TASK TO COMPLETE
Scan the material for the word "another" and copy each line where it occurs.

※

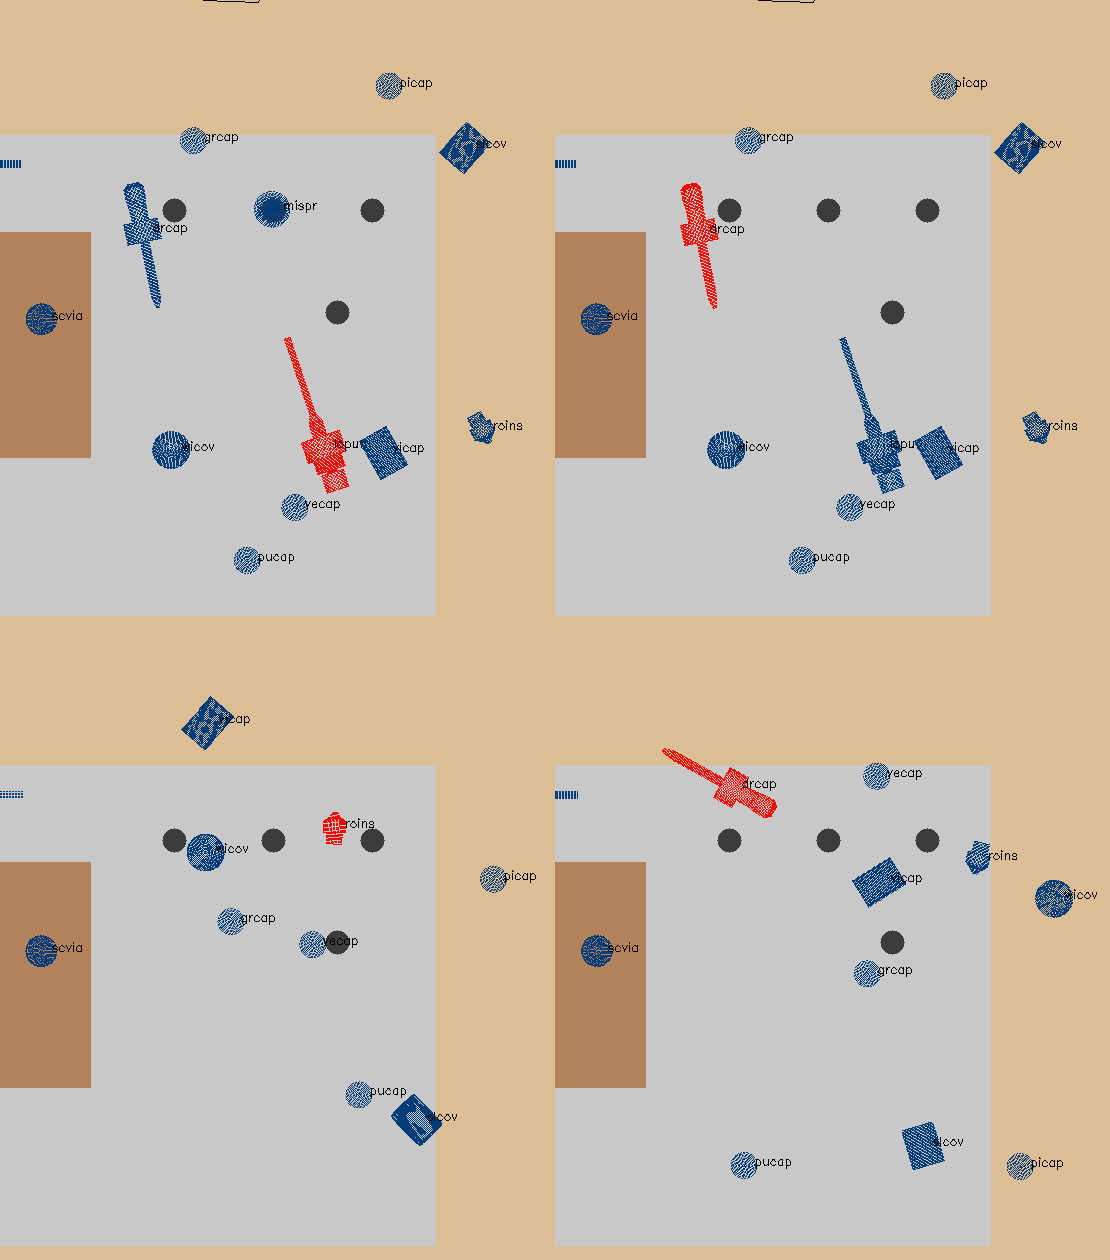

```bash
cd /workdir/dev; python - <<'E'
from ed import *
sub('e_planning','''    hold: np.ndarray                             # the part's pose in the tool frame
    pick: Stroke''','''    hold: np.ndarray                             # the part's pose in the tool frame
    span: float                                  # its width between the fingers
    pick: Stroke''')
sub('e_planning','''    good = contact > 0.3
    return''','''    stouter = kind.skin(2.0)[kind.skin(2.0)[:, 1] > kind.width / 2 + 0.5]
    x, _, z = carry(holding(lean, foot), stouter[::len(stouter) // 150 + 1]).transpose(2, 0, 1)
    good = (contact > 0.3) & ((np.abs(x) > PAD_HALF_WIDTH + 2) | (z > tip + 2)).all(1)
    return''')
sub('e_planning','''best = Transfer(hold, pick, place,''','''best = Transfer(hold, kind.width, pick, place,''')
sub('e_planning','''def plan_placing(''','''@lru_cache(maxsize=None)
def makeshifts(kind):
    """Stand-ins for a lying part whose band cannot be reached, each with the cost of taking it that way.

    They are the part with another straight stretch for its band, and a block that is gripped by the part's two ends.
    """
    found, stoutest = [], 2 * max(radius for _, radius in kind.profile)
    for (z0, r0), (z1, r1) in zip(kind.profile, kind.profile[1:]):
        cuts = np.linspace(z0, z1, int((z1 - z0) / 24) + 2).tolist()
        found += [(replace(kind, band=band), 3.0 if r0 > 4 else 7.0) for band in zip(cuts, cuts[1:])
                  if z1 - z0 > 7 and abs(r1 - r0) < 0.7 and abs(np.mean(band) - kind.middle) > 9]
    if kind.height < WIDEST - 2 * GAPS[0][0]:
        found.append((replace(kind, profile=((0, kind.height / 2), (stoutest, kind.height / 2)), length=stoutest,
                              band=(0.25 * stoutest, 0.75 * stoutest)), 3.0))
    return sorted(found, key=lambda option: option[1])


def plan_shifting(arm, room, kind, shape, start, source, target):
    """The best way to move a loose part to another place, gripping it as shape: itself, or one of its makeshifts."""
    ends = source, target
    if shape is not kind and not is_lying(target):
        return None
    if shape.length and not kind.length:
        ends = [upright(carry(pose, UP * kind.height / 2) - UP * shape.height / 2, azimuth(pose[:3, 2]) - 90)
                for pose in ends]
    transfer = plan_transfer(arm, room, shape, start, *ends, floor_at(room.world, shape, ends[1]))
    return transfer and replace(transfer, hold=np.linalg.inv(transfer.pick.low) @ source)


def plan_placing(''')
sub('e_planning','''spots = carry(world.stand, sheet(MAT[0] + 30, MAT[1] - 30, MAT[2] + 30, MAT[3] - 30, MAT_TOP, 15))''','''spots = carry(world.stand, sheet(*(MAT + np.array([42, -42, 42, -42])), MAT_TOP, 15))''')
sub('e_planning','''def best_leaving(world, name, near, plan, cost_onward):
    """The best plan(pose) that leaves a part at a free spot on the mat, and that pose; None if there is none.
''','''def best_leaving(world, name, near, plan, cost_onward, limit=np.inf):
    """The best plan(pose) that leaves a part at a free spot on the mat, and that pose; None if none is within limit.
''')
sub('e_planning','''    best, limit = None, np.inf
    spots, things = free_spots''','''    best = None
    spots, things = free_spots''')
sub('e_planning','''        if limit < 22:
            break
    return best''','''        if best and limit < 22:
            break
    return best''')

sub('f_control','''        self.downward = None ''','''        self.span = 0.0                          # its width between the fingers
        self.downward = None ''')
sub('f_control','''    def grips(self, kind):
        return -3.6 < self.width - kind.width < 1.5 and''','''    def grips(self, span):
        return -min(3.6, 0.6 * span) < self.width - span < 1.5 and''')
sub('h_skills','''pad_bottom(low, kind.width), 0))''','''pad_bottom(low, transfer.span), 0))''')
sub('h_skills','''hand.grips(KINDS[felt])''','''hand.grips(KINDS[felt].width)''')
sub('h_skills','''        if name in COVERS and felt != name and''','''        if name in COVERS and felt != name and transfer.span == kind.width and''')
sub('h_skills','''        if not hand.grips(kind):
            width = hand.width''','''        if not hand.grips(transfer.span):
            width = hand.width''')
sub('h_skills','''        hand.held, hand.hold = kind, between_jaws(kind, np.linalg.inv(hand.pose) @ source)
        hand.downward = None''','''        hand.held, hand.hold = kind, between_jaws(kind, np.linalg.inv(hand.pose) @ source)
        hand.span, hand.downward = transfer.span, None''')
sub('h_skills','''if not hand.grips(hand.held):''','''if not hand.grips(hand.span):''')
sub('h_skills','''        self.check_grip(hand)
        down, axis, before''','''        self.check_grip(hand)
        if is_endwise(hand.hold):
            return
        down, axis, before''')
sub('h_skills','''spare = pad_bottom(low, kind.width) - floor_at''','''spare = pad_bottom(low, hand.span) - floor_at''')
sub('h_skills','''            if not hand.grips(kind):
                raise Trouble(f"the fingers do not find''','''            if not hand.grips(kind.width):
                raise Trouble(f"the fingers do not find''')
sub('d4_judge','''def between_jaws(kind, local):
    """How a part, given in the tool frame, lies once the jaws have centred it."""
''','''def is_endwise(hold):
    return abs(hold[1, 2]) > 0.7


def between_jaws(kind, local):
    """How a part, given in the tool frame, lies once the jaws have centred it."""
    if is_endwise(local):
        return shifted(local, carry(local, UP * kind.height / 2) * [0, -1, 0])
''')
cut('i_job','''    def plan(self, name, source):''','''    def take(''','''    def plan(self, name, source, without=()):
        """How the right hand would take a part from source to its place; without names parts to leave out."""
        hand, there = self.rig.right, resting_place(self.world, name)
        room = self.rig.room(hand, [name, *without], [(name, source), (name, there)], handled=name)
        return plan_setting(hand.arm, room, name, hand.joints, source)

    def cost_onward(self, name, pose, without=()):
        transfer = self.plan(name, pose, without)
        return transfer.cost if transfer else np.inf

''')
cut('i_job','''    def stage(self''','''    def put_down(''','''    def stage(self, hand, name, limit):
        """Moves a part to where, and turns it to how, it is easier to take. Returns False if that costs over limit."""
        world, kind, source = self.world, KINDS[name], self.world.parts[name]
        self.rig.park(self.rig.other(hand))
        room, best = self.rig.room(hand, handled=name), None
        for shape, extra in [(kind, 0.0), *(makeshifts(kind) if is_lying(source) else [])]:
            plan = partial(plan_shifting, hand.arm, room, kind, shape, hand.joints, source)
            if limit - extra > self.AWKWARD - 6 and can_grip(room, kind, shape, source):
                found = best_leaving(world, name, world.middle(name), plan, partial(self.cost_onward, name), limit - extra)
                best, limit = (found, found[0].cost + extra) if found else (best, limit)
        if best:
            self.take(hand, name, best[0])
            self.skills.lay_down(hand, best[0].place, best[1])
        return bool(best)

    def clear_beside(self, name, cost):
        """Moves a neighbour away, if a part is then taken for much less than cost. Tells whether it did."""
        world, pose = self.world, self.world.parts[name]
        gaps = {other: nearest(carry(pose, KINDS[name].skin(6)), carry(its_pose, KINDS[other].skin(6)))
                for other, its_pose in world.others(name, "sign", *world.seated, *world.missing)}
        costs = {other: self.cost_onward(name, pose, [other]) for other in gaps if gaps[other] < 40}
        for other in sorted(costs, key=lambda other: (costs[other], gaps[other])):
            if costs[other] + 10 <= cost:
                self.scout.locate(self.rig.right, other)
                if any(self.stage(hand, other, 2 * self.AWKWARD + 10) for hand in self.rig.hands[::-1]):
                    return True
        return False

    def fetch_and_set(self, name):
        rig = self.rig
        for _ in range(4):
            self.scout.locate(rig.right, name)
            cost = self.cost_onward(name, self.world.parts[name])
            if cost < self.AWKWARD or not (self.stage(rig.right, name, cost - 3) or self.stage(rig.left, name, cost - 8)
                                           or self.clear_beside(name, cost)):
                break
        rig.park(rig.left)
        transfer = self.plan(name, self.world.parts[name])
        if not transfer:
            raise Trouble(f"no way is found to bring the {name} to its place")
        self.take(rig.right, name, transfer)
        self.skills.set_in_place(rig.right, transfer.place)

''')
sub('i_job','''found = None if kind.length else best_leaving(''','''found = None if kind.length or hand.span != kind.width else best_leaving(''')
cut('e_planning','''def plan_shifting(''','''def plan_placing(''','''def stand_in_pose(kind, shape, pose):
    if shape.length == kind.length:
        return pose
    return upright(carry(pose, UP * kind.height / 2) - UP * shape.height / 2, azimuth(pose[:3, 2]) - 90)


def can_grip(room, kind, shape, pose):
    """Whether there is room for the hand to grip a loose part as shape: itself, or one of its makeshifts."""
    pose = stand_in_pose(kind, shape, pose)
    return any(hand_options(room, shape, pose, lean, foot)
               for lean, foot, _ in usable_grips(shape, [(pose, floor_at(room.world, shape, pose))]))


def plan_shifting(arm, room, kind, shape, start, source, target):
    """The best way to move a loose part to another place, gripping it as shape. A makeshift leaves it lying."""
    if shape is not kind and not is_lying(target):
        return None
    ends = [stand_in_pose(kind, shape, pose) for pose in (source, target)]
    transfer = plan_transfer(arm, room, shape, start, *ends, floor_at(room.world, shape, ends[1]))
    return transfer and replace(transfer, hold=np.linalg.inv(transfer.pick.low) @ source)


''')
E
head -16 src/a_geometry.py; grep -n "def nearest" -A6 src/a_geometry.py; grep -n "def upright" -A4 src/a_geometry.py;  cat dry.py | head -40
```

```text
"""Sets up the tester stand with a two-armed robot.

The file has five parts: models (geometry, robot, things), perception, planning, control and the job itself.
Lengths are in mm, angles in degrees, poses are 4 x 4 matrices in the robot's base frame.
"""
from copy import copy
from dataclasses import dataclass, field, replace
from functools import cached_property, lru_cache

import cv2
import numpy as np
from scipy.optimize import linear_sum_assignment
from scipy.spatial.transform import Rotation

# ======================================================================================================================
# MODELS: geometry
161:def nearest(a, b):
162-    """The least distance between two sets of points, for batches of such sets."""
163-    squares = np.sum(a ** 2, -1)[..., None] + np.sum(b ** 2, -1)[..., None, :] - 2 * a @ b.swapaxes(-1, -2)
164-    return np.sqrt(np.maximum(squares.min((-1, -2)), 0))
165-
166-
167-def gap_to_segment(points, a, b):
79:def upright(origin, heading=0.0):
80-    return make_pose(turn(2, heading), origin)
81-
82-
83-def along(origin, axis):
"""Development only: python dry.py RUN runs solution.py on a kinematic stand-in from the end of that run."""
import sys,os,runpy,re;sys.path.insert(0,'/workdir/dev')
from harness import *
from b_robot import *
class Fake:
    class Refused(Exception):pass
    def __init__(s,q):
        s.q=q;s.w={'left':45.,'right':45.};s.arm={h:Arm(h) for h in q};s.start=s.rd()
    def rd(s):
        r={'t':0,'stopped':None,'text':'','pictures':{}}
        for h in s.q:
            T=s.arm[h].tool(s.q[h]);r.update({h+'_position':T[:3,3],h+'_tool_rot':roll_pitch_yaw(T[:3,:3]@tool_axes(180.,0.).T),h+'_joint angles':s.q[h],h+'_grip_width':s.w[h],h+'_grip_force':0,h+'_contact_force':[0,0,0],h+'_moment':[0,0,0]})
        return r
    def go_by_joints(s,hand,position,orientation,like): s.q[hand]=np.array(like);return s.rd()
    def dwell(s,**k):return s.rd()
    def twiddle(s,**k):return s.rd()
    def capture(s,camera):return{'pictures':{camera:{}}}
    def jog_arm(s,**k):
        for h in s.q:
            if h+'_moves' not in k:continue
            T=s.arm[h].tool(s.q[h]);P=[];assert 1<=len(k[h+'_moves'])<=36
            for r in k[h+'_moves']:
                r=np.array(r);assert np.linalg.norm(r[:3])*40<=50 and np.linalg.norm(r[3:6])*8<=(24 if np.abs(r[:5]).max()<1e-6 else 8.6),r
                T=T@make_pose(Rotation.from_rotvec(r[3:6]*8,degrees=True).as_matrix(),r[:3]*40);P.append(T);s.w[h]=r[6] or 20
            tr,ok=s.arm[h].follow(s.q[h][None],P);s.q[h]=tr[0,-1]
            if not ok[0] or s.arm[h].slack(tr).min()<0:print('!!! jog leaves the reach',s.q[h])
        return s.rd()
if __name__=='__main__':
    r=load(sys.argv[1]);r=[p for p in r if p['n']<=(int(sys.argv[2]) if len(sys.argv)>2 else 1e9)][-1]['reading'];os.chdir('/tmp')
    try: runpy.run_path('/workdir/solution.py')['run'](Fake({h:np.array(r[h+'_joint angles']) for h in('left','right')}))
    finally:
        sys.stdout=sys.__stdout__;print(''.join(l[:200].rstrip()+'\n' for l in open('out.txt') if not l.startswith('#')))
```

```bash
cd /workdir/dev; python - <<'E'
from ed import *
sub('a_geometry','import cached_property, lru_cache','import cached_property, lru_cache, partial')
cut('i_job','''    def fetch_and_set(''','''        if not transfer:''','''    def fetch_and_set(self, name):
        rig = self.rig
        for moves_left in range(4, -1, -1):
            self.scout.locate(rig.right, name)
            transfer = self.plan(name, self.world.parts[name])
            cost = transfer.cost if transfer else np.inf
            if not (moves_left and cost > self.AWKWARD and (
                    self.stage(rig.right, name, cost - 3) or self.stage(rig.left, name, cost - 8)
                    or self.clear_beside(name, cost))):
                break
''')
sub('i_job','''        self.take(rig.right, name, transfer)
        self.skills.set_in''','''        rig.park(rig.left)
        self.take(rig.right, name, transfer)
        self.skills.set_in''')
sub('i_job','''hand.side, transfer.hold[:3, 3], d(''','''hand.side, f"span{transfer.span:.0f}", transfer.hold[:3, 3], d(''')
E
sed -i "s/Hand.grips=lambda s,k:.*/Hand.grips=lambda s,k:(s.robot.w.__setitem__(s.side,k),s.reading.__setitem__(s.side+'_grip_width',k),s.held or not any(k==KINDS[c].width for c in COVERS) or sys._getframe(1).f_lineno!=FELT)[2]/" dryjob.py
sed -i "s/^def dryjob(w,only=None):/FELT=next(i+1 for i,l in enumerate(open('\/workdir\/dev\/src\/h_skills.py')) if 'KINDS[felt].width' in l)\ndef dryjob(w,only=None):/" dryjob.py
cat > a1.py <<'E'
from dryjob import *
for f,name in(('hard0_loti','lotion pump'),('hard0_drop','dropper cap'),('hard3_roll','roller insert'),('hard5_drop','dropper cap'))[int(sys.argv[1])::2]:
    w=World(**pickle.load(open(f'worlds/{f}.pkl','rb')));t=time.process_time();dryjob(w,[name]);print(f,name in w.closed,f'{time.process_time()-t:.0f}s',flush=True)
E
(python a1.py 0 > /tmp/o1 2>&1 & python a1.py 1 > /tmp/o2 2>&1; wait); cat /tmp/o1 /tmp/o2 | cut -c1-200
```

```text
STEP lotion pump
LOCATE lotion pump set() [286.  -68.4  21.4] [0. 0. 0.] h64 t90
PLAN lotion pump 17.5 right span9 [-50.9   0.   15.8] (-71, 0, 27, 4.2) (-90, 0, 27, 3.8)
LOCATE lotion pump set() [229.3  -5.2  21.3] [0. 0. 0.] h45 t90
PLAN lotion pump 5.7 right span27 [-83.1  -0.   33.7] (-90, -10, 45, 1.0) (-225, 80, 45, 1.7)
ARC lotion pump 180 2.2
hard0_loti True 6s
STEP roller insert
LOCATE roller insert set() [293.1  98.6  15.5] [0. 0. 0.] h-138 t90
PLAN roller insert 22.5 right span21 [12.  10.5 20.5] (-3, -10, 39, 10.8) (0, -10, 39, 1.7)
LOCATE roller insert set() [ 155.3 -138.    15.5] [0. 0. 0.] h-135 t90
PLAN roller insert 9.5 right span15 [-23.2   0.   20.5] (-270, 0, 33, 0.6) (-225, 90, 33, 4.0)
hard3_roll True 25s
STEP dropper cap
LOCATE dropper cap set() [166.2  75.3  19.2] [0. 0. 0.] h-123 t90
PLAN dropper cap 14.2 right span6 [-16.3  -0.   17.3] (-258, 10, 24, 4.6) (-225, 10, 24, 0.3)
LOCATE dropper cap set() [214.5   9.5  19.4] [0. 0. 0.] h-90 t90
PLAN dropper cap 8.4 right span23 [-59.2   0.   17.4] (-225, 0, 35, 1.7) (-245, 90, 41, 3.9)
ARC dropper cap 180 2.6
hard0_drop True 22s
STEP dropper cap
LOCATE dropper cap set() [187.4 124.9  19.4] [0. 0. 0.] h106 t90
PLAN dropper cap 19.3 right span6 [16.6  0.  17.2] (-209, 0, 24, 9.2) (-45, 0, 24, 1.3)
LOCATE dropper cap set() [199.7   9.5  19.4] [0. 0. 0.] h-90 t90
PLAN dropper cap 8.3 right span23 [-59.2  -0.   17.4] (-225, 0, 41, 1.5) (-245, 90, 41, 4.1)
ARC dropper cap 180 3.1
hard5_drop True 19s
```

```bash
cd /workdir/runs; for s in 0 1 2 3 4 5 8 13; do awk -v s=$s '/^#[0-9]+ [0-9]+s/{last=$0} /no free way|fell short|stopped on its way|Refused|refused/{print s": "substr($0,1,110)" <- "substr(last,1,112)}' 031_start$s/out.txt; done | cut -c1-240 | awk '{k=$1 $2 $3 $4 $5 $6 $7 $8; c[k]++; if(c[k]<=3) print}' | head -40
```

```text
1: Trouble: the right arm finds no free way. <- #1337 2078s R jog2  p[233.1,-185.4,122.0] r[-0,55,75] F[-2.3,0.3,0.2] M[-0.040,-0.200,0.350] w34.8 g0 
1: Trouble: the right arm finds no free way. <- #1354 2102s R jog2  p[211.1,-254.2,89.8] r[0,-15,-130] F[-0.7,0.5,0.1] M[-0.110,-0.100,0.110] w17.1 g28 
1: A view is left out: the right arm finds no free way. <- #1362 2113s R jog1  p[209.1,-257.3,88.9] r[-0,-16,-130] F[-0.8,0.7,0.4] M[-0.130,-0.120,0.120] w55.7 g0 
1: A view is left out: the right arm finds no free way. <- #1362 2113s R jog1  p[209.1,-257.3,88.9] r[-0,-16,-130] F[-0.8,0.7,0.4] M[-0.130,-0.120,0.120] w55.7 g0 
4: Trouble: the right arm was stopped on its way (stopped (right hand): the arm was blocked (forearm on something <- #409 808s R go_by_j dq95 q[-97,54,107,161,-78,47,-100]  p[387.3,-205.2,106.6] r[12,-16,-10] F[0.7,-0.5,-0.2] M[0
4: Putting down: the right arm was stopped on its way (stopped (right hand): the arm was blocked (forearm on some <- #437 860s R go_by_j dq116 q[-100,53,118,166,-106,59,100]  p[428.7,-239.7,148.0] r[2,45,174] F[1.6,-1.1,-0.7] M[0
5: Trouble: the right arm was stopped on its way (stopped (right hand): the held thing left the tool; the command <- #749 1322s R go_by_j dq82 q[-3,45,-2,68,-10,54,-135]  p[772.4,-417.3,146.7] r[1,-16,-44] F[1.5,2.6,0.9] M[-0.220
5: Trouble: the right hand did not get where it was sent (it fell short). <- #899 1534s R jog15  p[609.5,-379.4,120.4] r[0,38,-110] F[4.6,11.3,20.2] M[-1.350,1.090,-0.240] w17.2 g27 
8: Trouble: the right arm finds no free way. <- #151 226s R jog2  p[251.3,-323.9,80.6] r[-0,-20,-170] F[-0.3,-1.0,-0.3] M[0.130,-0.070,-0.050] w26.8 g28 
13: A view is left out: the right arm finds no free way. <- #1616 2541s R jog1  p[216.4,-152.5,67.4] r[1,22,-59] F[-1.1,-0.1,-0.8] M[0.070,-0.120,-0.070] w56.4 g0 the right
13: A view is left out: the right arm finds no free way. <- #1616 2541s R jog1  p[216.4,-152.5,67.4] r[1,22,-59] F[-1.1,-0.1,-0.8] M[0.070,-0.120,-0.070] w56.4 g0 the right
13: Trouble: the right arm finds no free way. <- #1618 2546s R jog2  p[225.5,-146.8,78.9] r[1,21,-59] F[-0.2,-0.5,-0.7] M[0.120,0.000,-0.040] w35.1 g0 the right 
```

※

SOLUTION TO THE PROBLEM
    They are the part with another straight stretch for its band, and a block that is gripped by the part's two ends.
    """The best way to move a loose part to another place, gripping it as shape: itself, or one of its makeshifts."""
    """The best way to move a loose part to another place, gripping it as shape. A makeshift leaves it lying."""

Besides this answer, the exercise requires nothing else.